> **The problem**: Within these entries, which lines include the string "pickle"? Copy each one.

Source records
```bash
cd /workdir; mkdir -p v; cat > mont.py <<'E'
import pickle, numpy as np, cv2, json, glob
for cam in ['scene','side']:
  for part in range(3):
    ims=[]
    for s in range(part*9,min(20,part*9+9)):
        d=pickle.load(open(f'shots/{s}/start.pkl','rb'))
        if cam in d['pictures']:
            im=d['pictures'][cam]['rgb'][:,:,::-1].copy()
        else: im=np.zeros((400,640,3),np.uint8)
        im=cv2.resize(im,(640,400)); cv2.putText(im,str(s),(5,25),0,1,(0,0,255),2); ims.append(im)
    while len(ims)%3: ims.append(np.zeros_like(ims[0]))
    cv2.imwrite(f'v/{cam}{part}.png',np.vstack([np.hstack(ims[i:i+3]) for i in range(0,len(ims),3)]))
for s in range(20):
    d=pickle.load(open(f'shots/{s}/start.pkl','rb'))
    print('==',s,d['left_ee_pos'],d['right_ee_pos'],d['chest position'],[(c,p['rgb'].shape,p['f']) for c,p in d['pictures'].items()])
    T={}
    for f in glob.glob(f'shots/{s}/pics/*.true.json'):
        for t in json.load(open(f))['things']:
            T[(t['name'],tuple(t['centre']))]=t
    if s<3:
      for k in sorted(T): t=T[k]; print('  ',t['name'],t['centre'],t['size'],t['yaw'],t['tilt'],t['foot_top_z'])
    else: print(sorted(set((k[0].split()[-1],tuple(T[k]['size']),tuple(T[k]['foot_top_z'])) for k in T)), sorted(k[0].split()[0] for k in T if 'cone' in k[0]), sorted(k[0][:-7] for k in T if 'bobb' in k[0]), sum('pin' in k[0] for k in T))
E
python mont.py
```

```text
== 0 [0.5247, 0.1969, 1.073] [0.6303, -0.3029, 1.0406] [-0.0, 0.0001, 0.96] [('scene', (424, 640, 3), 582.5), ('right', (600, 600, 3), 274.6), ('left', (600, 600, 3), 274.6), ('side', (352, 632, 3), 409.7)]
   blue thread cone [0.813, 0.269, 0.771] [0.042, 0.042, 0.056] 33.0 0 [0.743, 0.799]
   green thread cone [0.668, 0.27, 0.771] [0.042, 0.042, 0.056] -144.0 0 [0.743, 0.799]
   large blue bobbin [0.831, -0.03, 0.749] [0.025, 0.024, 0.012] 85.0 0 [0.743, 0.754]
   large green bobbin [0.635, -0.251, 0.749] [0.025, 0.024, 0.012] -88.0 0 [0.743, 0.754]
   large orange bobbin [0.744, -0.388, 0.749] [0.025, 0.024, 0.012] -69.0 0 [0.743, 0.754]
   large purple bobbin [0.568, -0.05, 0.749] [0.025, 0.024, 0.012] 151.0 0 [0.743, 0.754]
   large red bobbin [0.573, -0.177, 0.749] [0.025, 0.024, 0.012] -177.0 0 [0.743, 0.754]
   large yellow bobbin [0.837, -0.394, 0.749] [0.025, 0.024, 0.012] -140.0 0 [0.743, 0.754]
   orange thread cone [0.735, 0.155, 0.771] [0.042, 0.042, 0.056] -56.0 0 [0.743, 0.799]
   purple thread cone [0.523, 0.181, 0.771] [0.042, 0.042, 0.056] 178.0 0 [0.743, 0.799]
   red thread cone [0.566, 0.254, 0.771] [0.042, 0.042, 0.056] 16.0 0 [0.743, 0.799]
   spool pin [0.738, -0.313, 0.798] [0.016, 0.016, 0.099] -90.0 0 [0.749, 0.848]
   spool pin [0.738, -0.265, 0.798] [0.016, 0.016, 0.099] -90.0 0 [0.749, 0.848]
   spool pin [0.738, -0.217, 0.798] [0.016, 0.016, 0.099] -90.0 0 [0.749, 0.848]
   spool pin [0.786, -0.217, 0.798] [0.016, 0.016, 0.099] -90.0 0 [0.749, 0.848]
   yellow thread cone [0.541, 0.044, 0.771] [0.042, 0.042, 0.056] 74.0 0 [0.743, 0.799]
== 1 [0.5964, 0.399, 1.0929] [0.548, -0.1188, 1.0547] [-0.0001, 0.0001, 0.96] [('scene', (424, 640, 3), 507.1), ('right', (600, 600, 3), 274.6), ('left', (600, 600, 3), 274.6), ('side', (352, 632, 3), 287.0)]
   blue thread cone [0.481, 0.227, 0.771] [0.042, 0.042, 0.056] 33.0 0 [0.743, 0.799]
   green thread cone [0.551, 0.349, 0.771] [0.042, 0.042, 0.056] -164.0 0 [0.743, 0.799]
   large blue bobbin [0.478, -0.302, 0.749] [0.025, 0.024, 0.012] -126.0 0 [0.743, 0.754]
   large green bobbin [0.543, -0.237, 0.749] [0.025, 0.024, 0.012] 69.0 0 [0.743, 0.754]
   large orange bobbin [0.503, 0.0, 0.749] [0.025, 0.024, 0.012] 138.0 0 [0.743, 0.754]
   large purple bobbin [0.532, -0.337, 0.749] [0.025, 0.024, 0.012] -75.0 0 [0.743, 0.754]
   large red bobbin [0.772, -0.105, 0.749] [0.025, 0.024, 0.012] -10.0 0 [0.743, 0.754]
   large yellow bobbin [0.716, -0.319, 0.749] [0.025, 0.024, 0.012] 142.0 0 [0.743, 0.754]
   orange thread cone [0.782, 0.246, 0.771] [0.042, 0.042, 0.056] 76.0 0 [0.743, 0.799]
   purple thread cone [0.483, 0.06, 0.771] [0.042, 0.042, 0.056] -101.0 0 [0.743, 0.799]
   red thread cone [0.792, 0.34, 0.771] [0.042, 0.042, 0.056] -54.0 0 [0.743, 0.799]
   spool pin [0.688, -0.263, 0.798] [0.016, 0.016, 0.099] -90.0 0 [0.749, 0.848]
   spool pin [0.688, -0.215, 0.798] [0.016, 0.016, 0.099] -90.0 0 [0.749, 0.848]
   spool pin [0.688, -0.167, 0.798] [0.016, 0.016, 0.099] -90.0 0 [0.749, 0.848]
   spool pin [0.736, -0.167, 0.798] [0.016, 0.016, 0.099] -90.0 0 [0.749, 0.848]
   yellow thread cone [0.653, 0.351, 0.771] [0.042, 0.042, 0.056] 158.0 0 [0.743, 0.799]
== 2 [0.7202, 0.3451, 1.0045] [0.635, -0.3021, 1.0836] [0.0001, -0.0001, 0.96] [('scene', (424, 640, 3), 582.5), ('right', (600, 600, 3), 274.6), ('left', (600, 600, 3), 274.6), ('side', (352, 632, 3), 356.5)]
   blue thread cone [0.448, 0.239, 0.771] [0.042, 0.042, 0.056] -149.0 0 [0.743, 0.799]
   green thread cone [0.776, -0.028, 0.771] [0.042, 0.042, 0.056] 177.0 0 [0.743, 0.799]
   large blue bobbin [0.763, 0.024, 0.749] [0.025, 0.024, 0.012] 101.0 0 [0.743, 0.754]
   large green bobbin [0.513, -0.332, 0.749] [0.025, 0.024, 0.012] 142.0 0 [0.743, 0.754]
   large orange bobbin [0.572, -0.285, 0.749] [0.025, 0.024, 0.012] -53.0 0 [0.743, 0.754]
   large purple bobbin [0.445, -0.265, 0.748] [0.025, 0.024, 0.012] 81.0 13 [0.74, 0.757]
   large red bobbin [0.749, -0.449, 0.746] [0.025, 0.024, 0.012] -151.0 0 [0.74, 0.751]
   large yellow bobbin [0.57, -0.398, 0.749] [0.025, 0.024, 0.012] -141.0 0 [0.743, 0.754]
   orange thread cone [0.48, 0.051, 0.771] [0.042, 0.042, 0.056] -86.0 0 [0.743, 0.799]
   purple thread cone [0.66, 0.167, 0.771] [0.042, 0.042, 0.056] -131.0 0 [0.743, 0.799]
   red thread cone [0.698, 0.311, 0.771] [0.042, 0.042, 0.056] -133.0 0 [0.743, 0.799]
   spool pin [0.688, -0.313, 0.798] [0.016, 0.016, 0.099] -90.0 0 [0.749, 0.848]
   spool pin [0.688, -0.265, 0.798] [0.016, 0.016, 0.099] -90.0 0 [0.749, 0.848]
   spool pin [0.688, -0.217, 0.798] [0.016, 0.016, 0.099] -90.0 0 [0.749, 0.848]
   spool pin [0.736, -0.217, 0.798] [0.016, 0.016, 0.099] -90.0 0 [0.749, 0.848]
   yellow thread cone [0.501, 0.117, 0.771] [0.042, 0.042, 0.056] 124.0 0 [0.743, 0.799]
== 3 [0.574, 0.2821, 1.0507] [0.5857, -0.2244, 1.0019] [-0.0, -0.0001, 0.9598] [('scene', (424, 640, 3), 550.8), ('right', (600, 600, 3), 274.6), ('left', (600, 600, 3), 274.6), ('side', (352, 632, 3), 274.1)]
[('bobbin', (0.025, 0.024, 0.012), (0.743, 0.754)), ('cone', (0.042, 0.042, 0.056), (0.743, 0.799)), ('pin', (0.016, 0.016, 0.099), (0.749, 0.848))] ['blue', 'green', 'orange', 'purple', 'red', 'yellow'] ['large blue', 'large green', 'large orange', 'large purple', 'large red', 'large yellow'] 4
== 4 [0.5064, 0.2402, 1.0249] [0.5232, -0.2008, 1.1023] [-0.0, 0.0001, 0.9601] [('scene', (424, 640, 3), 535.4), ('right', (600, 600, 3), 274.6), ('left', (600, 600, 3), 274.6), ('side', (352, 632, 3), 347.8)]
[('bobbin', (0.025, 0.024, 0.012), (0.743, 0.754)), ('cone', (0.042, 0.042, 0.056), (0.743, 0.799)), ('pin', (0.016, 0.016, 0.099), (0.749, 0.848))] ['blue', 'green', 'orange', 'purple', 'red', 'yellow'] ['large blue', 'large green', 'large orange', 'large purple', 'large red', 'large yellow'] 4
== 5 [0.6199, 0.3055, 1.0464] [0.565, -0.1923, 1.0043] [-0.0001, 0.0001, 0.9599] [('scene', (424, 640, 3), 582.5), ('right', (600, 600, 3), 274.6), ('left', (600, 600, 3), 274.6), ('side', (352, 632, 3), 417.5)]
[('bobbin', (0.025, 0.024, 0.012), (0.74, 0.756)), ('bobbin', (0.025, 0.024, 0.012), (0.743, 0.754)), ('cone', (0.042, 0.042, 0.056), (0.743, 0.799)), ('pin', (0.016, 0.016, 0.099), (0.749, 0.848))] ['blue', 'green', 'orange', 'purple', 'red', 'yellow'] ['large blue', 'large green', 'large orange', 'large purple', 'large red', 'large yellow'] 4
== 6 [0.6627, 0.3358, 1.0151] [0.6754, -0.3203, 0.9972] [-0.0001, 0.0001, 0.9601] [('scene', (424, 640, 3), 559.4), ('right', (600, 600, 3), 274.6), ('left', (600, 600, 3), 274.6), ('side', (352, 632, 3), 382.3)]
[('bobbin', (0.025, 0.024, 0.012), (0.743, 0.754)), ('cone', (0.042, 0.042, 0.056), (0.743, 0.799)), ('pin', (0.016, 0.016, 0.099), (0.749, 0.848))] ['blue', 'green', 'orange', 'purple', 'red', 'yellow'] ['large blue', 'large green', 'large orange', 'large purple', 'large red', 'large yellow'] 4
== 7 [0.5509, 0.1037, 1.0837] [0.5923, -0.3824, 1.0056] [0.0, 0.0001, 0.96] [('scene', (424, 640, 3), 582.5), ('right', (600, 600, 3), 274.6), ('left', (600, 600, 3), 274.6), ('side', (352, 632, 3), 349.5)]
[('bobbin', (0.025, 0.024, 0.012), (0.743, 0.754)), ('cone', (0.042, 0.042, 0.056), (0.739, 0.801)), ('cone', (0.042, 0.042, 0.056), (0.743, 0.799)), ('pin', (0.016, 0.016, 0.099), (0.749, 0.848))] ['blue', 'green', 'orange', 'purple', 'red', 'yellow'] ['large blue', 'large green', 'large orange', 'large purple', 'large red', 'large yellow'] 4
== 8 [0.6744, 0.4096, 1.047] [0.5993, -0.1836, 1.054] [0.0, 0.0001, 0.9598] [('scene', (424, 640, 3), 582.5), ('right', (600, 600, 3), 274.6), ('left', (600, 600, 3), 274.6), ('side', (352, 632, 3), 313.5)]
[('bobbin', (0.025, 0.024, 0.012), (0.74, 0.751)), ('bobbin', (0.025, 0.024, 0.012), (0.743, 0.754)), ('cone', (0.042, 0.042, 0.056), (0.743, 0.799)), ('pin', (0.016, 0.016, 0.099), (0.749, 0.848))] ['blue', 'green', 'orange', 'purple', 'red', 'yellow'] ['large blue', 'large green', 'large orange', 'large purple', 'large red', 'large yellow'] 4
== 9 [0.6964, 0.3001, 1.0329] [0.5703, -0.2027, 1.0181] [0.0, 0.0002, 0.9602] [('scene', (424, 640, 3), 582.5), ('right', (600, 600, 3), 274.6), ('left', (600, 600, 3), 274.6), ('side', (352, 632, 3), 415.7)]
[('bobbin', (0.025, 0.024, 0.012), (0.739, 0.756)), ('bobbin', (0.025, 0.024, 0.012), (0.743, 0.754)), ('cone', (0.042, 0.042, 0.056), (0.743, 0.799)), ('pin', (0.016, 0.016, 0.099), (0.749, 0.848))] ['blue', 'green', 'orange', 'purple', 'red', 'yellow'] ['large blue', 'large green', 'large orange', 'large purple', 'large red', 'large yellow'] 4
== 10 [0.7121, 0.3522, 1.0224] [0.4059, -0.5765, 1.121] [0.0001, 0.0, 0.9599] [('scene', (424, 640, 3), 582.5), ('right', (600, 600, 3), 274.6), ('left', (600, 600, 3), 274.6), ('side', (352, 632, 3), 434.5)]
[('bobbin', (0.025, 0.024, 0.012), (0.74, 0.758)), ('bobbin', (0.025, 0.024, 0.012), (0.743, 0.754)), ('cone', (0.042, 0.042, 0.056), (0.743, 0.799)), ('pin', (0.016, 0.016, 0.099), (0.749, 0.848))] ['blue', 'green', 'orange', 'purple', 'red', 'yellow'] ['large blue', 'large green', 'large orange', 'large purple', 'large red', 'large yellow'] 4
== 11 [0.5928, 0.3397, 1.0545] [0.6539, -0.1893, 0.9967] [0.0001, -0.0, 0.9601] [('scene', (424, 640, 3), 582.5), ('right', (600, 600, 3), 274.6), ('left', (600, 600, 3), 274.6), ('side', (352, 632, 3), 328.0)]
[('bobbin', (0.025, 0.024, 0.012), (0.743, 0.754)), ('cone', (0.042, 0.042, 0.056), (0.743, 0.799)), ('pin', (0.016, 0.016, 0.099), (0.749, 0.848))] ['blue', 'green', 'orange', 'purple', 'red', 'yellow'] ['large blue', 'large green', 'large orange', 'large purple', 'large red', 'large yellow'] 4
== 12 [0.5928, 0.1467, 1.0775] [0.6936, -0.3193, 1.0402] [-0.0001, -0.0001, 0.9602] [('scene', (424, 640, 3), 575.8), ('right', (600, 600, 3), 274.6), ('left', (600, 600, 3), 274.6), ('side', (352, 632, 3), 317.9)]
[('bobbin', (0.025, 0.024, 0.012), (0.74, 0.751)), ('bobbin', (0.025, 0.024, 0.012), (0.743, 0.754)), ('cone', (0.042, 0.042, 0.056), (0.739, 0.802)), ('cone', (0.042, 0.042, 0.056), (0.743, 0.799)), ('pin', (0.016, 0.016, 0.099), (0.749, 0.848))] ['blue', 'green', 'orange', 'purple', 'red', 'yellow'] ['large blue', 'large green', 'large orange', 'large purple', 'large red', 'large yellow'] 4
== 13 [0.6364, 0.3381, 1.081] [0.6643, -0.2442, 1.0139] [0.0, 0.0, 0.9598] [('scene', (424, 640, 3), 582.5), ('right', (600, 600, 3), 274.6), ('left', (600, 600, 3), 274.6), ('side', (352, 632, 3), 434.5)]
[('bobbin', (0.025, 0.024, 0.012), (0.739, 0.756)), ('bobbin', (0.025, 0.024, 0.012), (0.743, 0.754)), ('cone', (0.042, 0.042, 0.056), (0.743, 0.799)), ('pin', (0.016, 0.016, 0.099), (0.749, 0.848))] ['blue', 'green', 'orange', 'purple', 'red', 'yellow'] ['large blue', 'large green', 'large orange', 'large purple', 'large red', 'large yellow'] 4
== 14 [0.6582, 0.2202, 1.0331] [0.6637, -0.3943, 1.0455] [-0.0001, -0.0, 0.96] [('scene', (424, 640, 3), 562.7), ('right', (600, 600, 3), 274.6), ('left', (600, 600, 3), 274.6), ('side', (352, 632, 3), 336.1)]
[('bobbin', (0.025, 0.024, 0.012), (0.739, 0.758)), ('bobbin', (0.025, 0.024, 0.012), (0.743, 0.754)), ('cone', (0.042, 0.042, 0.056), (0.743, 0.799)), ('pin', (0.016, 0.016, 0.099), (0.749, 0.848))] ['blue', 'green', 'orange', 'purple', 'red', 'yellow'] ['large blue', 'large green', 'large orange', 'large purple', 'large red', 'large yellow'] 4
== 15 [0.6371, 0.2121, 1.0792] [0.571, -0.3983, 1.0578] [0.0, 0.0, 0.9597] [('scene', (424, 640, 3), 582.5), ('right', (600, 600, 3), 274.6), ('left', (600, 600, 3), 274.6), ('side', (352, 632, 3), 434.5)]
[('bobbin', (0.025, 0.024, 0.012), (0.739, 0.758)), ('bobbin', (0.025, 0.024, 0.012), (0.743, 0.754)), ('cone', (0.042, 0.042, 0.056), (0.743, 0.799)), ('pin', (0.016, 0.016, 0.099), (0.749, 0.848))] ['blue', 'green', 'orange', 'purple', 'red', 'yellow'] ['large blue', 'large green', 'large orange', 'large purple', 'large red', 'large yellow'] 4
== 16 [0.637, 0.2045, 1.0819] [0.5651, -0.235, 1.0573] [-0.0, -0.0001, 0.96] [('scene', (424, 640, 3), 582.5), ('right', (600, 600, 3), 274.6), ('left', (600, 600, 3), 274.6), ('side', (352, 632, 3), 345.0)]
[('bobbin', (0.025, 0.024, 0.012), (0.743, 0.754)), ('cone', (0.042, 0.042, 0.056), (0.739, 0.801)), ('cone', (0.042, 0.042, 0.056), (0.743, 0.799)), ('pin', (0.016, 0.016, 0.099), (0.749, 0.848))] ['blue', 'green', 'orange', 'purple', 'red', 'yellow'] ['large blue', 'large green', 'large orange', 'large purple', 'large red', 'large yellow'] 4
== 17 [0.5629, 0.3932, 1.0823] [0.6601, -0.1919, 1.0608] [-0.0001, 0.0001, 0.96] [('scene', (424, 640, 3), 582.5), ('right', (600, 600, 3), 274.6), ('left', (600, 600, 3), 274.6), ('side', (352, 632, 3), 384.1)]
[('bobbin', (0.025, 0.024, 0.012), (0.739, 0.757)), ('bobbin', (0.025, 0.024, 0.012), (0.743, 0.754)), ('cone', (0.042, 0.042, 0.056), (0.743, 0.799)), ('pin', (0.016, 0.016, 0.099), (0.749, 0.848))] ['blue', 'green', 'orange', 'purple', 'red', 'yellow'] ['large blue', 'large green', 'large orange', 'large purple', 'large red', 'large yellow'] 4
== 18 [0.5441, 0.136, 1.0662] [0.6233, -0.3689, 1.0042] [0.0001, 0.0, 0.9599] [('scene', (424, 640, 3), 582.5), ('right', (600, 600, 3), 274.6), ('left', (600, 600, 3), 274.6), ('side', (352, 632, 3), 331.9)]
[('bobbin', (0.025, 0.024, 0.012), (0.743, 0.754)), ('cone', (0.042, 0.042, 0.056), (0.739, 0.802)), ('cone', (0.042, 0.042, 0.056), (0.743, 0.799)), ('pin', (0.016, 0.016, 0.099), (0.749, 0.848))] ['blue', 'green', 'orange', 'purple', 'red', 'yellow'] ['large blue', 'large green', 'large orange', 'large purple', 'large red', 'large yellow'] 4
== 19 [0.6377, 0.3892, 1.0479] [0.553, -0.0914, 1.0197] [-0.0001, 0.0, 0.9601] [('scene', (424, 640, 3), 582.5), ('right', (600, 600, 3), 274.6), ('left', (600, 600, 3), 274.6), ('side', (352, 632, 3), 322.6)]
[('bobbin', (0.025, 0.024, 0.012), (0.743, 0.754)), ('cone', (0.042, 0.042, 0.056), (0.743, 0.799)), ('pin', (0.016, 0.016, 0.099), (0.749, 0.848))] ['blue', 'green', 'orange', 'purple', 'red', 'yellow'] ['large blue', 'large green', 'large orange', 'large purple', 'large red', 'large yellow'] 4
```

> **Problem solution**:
import pickle, numpy as np, cv2, json, glob
        d=pickle.load(open(f'shots/{s}/start.pkl','rb'))
    d=pickle.load(open(f'shots/{s}/start.pkl','rb'))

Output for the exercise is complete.